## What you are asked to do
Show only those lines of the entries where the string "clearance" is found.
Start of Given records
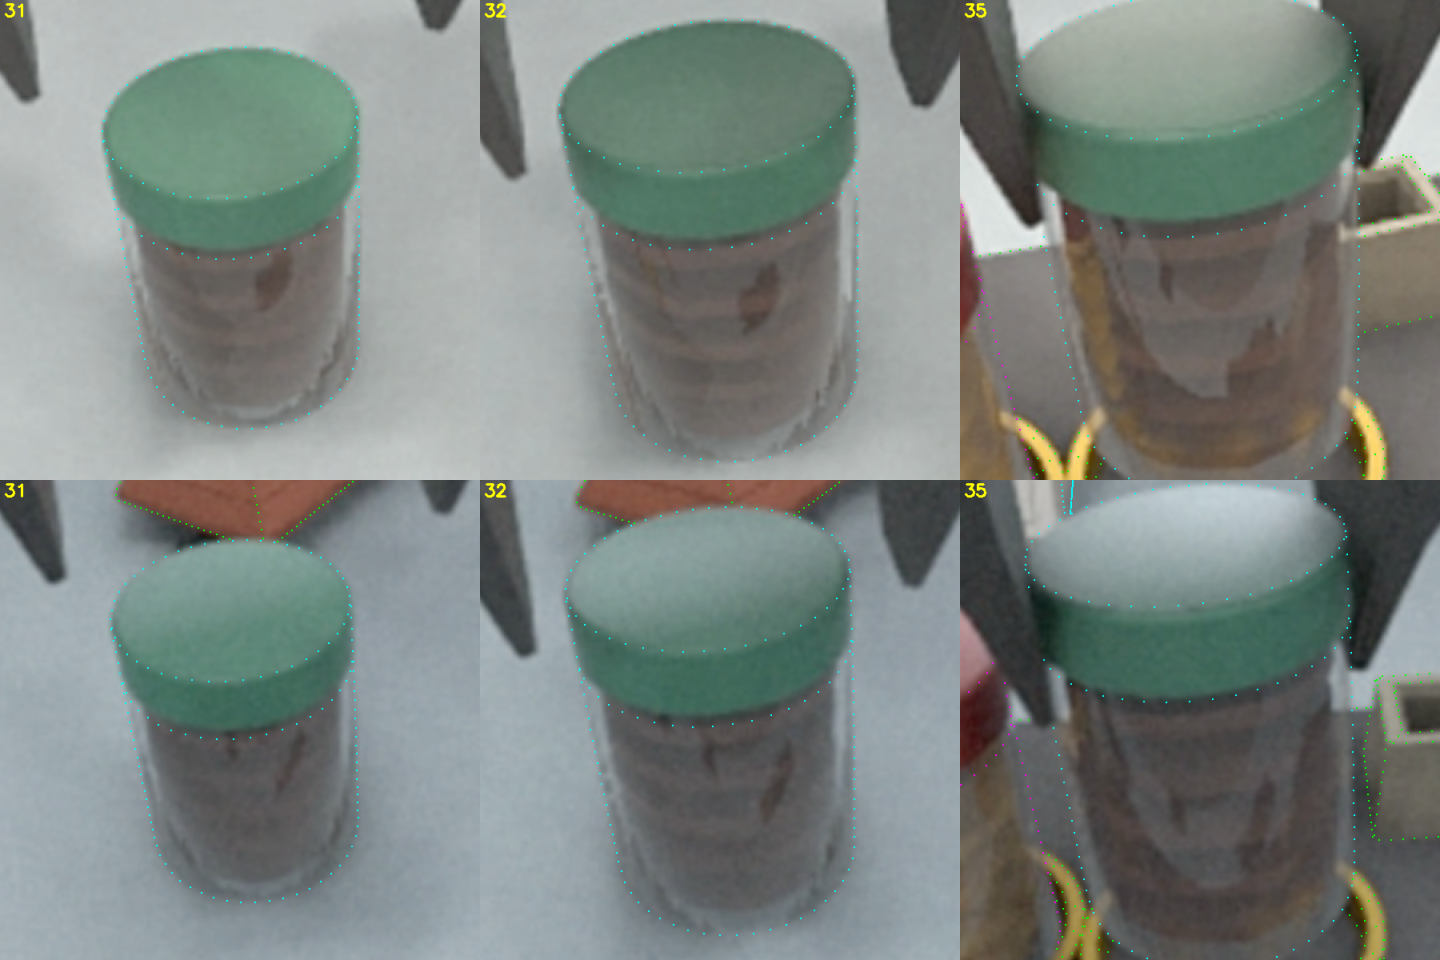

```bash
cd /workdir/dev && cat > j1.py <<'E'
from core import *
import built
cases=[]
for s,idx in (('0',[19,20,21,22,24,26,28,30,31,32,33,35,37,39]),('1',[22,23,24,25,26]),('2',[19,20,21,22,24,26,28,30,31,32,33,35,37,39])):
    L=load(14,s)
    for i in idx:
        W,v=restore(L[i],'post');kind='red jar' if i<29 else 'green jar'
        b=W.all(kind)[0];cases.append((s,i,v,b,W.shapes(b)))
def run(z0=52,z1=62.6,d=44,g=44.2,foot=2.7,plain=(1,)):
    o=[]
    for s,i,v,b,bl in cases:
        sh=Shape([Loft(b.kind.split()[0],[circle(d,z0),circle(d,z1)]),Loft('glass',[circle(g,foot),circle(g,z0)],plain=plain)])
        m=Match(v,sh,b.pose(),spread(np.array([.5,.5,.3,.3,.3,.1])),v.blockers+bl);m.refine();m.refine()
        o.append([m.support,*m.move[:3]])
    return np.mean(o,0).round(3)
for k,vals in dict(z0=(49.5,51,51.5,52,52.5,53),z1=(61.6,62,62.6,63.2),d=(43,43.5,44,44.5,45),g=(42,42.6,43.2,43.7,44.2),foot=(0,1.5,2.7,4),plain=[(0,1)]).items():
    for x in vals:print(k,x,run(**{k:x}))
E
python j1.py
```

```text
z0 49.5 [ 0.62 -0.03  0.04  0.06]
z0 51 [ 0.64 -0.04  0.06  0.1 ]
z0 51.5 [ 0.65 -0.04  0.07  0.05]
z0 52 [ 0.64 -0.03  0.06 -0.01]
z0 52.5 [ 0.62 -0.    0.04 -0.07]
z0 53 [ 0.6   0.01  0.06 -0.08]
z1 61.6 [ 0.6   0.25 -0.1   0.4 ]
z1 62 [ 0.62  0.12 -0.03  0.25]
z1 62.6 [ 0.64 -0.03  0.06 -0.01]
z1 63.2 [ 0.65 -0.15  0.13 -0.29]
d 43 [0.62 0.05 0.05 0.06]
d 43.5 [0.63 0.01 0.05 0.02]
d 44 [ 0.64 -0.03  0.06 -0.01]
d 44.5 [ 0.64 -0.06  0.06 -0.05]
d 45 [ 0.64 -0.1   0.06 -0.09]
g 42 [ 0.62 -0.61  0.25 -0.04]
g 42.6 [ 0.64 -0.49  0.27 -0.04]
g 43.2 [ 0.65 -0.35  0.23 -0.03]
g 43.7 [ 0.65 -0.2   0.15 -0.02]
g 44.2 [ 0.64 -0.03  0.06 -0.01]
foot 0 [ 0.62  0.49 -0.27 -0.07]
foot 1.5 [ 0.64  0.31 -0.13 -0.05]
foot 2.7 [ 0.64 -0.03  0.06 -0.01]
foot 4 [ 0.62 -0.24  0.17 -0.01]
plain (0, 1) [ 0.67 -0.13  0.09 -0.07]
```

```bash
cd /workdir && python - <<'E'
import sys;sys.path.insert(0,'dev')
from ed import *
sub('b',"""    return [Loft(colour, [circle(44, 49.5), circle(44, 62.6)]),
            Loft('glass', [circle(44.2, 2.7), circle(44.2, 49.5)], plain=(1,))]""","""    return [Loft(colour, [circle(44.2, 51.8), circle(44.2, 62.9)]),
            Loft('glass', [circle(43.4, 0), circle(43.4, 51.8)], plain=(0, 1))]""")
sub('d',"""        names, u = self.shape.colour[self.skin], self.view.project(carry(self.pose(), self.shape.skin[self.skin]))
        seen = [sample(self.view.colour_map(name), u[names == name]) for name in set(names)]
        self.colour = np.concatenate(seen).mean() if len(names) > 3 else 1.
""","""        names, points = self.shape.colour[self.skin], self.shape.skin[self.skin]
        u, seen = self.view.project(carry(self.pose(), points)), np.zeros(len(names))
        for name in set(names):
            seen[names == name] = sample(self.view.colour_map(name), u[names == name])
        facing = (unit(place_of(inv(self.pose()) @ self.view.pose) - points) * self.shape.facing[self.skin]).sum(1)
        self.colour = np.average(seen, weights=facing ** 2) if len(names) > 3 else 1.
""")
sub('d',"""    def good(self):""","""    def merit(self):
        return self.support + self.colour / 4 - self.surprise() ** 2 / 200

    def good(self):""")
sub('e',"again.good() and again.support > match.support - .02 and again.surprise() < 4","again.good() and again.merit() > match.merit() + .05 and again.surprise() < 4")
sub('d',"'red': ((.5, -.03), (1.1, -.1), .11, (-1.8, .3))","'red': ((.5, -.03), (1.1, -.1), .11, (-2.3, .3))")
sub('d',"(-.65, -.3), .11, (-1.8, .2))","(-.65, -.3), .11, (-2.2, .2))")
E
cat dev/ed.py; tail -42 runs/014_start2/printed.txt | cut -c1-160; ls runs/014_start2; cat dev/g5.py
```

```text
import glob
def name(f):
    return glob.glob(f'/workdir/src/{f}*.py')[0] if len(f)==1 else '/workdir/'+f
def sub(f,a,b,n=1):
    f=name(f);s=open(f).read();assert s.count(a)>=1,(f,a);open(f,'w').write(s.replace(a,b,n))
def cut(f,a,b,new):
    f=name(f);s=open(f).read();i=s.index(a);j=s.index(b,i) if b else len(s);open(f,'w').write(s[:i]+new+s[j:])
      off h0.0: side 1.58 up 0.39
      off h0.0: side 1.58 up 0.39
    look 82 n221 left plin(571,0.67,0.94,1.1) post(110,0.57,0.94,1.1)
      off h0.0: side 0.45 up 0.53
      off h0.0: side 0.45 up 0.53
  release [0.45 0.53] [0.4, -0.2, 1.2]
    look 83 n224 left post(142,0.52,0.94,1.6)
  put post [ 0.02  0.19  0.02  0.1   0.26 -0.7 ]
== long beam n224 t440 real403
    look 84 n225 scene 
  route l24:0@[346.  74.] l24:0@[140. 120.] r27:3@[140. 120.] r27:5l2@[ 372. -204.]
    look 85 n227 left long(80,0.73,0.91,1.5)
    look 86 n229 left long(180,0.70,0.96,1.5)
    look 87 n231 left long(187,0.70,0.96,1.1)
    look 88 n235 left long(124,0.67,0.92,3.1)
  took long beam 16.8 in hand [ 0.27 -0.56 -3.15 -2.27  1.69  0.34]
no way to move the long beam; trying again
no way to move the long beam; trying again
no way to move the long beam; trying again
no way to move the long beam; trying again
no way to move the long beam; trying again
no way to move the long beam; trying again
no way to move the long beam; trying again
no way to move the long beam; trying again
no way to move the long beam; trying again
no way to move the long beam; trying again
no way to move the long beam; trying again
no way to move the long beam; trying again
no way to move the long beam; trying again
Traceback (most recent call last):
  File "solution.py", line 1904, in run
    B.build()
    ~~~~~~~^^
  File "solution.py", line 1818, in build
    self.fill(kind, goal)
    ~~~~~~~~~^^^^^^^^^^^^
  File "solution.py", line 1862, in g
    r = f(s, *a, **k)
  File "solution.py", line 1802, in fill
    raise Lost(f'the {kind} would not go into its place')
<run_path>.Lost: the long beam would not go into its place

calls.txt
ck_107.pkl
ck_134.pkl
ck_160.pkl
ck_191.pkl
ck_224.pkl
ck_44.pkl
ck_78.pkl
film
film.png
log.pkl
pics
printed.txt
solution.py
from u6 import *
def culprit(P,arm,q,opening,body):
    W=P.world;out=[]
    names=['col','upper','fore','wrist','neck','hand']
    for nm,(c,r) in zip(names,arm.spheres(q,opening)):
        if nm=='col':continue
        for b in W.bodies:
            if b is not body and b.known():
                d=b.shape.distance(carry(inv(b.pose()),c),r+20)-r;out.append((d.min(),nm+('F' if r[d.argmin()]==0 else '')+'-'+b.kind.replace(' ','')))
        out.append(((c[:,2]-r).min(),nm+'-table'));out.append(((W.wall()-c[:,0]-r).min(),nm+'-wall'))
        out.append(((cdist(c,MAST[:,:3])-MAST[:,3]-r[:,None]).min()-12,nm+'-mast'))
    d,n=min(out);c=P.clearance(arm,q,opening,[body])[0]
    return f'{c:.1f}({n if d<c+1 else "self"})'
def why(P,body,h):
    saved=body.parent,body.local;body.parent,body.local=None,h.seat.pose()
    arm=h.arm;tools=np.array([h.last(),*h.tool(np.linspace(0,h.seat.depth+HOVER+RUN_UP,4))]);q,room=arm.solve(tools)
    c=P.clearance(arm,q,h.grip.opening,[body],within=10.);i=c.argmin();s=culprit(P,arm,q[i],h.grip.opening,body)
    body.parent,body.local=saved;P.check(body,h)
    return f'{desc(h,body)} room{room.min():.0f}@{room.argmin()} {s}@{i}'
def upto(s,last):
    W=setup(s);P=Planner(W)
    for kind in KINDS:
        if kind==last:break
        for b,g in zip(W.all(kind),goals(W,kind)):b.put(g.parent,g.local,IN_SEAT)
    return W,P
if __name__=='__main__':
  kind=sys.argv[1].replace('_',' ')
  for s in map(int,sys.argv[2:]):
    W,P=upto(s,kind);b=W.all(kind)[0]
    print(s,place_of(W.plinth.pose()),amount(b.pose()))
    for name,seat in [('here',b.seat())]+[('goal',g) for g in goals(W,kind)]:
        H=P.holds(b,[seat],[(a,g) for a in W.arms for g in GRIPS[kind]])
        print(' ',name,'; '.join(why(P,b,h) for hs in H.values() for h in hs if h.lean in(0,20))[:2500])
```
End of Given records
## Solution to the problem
    d,n=min(out);c=P.clearance(arm,q,opening,[body])[0]
    c=P.clearance(arm,q,h.grip.opening,[body],within=10.);i=c.argmin();s=culprit(P,arm,q[i],h.grip.opening,body)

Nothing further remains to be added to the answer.